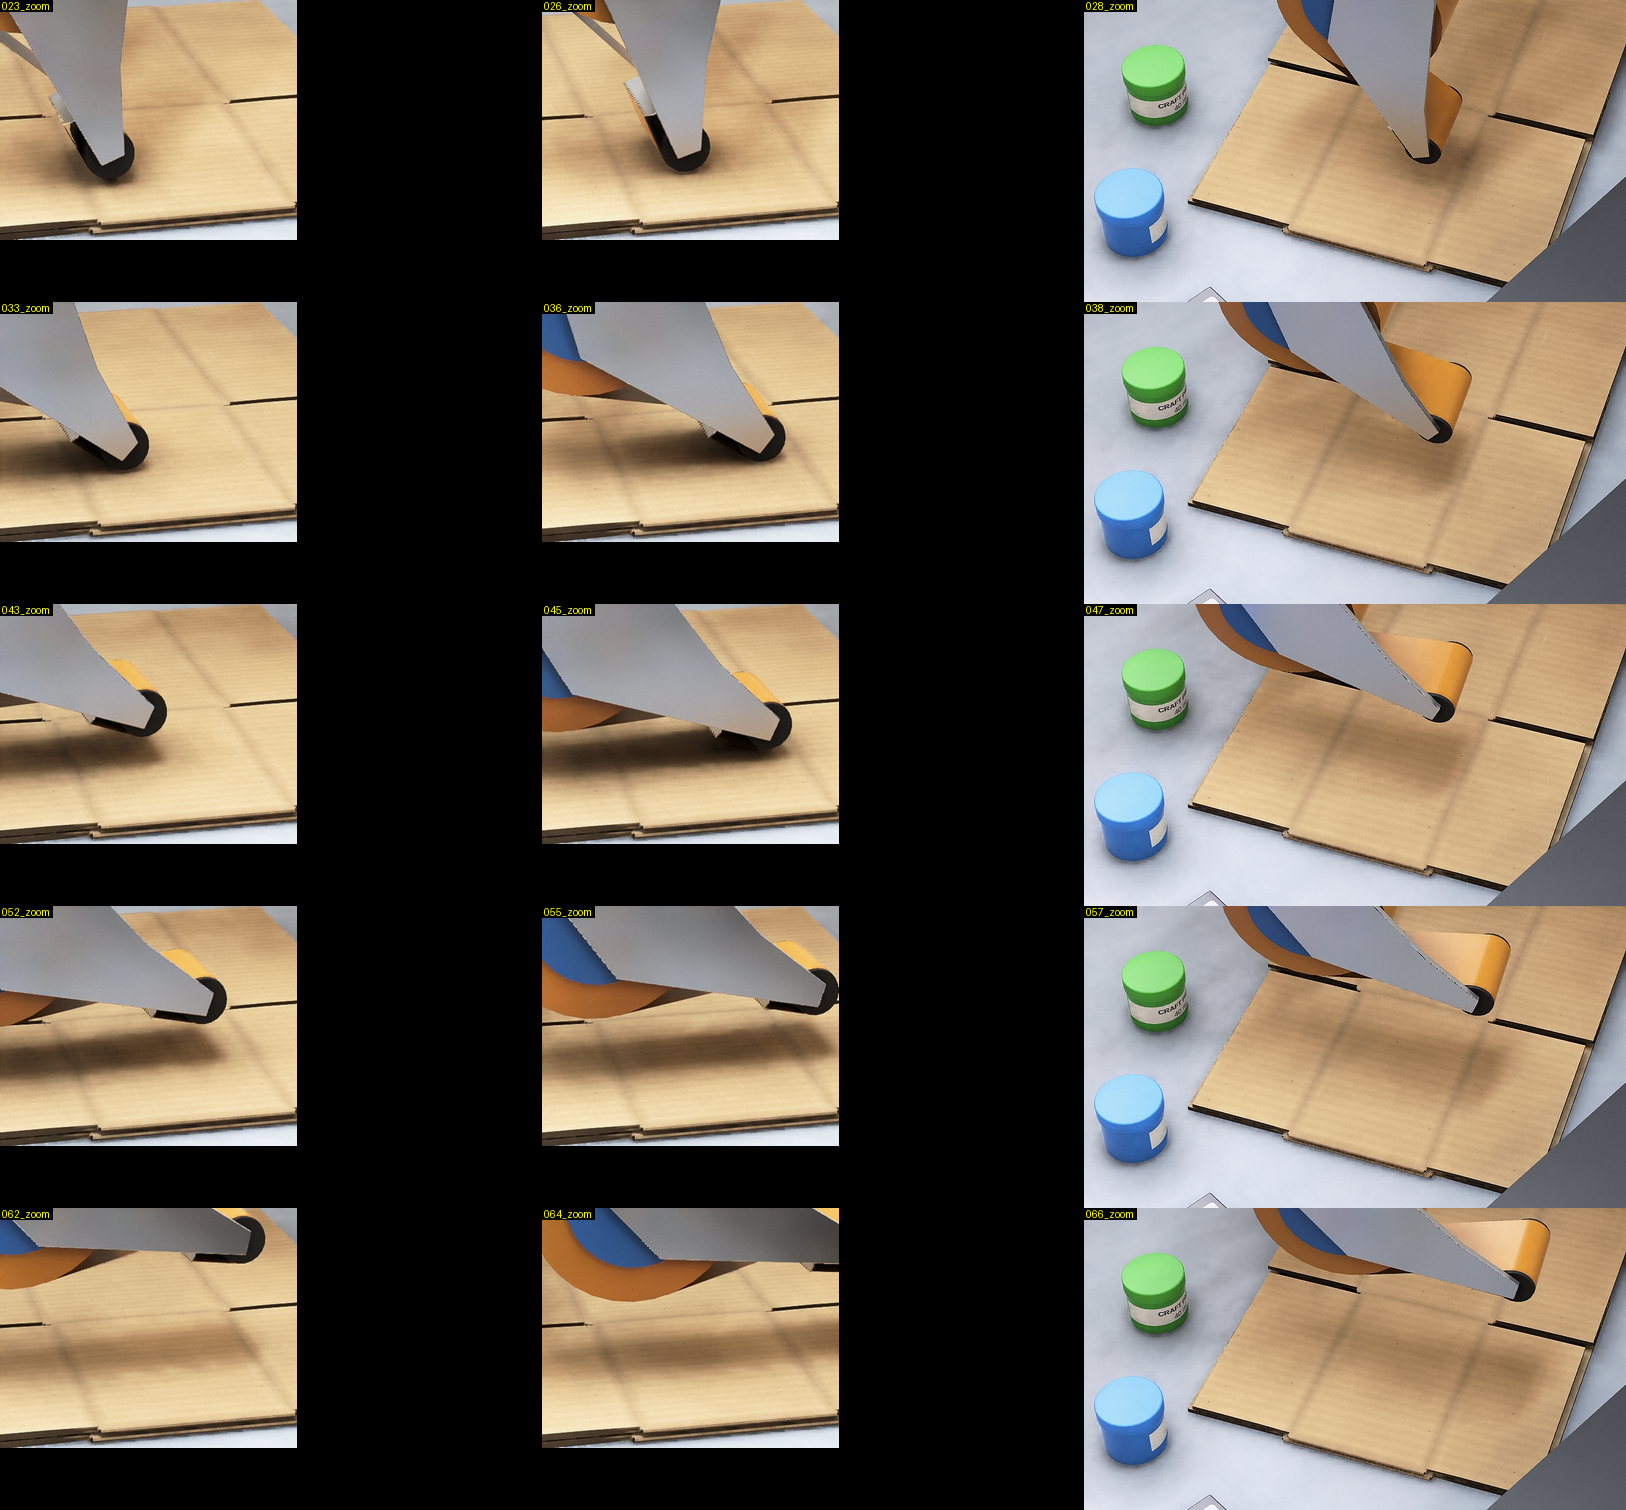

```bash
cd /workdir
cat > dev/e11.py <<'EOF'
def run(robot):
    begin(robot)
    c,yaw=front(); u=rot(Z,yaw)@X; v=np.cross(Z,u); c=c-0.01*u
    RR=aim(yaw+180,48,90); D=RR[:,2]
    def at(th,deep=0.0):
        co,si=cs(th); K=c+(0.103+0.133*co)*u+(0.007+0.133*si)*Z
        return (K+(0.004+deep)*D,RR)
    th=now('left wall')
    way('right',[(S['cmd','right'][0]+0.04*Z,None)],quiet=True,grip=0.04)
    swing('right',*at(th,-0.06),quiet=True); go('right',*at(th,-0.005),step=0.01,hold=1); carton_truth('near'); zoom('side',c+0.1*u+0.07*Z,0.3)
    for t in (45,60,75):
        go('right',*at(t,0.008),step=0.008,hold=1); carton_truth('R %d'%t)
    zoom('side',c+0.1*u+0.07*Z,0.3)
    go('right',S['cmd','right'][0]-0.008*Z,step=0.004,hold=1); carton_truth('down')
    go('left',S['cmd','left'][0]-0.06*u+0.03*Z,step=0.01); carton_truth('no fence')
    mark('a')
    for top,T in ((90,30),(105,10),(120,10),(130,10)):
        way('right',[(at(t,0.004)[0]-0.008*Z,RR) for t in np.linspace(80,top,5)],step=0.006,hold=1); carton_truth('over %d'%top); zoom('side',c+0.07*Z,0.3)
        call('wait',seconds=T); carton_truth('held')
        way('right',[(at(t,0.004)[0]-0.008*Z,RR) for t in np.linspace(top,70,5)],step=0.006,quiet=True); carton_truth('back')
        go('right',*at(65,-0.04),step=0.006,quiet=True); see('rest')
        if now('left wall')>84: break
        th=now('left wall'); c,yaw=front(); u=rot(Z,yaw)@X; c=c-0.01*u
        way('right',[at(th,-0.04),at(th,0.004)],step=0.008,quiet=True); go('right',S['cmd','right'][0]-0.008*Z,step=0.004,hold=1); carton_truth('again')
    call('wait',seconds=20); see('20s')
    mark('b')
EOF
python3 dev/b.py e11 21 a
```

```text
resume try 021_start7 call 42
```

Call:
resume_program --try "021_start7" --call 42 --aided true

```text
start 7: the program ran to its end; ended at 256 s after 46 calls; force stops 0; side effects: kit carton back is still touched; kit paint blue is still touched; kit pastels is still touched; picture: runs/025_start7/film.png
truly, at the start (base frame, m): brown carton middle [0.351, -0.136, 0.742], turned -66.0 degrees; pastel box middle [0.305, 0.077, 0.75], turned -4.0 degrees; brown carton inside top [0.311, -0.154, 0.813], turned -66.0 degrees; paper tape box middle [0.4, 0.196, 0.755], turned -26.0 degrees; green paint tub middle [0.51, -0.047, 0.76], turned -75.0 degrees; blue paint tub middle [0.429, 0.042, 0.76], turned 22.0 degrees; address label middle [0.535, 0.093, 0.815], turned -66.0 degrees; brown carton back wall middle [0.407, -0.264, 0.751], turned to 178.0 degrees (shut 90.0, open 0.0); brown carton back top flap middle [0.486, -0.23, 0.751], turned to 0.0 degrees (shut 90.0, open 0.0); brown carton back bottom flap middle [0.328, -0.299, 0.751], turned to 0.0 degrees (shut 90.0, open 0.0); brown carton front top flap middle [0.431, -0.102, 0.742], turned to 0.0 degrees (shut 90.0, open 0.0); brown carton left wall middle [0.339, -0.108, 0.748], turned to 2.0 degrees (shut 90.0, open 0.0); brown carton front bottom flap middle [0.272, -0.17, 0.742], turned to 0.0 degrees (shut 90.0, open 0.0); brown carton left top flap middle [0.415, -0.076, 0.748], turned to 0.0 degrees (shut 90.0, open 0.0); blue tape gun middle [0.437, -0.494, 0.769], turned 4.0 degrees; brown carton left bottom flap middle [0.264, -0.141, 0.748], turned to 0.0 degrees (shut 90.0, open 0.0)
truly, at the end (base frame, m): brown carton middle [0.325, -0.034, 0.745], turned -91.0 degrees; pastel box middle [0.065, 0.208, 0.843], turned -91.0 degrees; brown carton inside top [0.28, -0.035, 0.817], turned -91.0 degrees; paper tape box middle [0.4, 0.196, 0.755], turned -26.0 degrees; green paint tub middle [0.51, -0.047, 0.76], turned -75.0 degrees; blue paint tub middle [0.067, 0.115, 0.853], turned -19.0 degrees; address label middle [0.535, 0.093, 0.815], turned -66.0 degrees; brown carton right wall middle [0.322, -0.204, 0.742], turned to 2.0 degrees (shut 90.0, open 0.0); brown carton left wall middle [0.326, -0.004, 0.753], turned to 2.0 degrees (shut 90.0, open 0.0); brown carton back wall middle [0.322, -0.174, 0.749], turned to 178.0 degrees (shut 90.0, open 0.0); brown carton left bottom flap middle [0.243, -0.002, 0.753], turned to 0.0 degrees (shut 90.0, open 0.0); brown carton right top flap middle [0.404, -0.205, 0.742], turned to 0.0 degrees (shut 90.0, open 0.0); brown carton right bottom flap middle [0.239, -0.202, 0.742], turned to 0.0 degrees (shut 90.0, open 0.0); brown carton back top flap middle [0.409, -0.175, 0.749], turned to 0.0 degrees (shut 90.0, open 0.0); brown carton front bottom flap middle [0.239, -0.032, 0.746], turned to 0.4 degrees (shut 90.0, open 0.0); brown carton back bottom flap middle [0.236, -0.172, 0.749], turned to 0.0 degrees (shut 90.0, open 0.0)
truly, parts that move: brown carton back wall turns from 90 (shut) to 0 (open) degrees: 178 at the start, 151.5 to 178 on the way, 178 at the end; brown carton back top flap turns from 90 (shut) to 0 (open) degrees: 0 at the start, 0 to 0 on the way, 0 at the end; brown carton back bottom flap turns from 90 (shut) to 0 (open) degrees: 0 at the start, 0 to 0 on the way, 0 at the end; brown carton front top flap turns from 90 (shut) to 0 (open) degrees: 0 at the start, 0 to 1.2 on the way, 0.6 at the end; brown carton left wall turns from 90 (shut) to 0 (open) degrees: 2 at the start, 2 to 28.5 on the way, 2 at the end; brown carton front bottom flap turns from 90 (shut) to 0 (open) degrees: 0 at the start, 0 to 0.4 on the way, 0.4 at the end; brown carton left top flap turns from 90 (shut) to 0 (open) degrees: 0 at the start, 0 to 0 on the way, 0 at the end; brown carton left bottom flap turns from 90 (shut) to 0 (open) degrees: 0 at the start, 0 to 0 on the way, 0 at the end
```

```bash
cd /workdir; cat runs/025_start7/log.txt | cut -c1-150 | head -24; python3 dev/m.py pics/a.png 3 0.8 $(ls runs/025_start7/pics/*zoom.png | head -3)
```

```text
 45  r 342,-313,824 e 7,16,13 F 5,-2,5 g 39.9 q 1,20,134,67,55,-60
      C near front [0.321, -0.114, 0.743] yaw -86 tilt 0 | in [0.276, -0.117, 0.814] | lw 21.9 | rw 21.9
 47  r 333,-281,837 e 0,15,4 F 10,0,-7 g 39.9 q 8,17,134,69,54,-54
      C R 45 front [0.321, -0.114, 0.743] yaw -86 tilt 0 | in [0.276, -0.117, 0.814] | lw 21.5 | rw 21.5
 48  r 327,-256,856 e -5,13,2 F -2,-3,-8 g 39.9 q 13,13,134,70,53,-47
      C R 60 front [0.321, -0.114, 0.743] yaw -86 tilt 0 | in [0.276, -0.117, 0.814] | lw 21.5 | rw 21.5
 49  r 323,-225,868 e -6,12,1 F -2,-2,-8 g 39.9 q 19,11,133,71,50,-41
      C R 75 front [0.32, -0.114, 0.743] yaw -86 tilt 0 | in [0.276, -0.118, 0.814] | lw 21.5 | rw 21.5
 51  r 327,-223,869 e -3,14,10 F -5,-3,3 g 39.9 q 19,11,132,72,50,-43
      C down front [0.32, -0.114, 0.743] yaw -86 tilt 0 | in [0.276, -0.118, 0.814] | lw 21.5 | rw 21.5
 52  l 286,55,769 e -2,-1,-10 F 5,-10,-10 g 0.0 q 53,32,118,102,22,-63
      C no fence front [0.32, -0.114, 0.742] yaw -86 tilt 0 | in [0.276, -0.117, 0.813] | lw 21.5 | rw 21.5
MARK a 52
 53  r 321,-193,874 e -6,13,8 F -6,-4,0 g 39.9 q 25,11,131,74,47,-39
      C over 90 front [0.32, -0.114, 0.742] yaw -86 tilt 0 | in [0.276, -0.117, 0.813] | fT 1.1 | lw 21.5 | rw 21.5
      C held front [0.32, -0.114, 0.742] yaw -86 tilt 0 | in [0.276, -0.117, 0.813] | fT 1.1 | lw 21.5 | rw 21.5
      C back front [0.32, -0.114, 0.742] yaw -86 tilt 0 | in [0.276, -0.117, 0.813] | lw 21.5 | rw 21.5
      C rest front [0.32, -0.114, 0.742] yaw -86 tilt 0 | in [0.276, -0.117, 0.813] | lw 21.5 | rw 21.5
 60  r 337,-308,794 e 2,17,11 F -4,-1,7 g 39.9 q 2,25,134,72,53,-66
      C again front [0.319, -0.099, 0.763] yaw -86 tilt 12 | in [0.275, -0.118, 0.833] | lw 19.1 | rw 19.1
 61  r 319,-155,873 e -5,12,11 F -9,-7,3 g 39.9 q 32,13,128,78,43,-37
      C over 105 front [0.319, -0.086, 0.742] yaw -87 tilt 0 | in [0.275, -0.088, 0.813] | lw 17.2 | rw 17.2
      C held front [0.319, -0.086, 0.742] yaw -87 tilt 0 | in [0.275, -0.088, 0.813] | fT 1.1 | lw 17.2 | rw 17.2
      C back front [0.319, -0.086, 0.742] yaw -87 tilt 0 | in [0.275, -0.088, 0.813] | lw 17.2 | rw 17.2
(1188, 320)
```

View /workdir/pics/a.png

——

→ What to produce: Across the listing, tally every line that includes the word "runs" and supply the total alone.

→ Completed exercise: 2